Environment and the Natural Law

Environment and the Natural Law July 27, 2007

In his latest column, John Allen discusses a highly interesting conversation between Pope Benedict and a group of priests on the issue of the environment. Reflecting on his now familiar theme that there can be no separation between faith and reason, Benedict argued that the environmental movement allowed morality to re-enter the domain of rational debate in the modern mind, for, as Allen puts it, “nature itself carries a moral message that can be deciphered utilizing the faculty of conscience, even by those who aren’t Christian or who aren’t religious at all.” Thus, natural law reasoning comes back with a vengeance! Here is what Benedict said on the matter:

Everyone can see today that humanity could destroy the foundation of its own existence, its earth, and therefore we can’t simply do whatever we want with this earth that has been entrusted to us, what seems to us in a given moment useful or promising, but we have to respect the inner laws of creation, of this earth, we have to learn these laws and obey them if we want to survive.
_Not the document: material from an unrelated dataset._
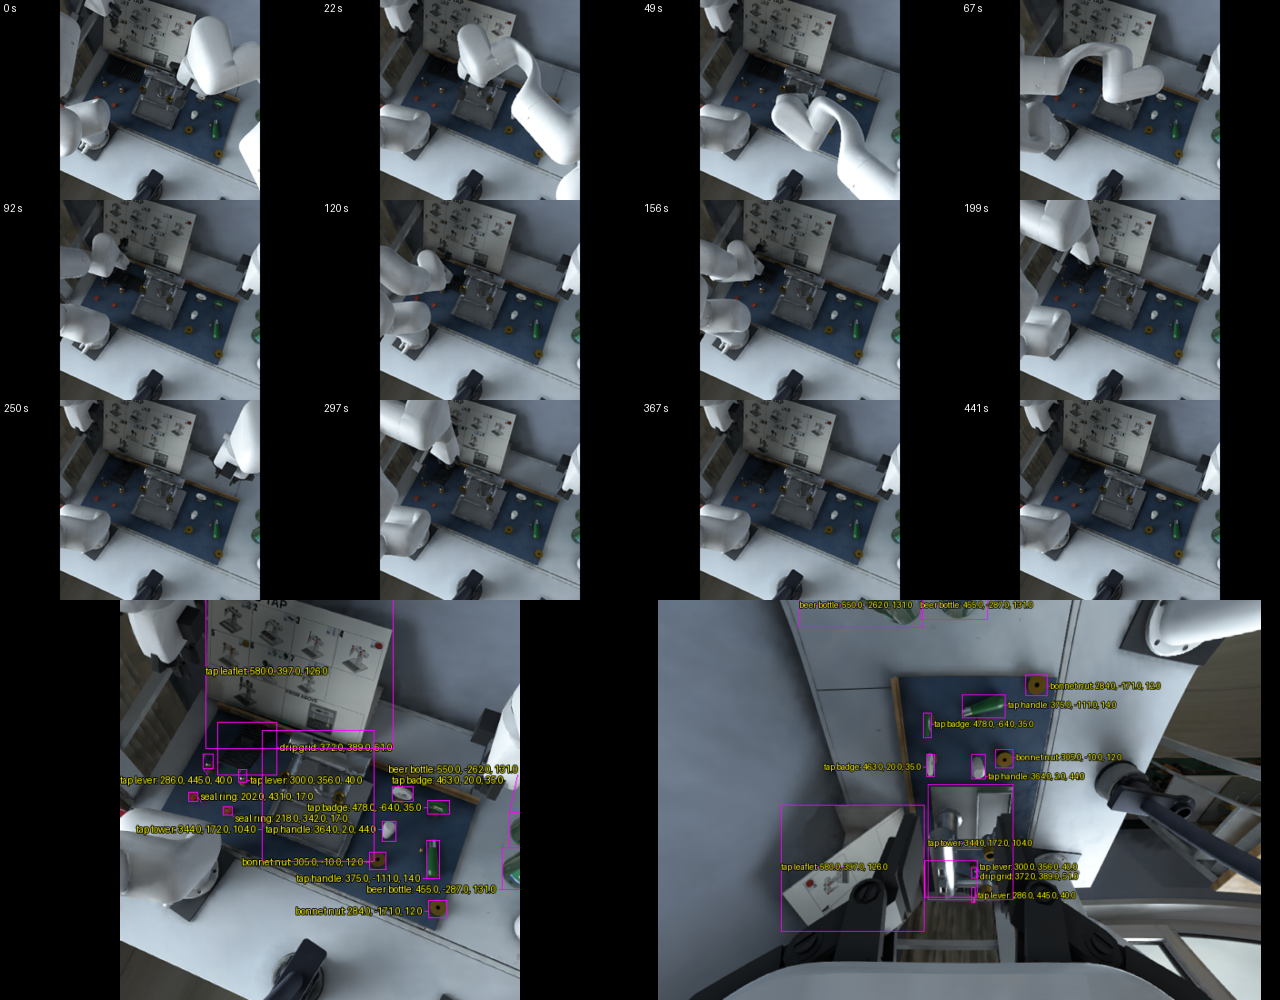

This obedience to the voice of the earth is more important for our future happiness than the voices of the moment, the desires of the moment. … Existence itself, our earth, speaks to us, and we have to learn to listen.”

Allen’s conclusion is that the pope “sees in the modern environmental movement the most promising route for recovery of the natural law tradition”. This little discourse offers lessons on many different levels. First, it shows the hollowness and bankruptcy of the ideas used to denounce environmental concerns, such as the need to combat global warming, ideas that are often based on naked utilitarianism. These ideas are far removed from the natural law tradition, and yet many Catholics (including some prominent Catholic bloggers) continue to mock environmental concerns for mere economic reasons (and the economic concerns of me-now, rather than future generations). And just look at Benedict’s language. I’m waiting for somebody to claim that his reference to “obedience to the voice of the earth ” is evidence of some eerie neo-paganism! As always, Benedict’s keen intellect is a step ahead.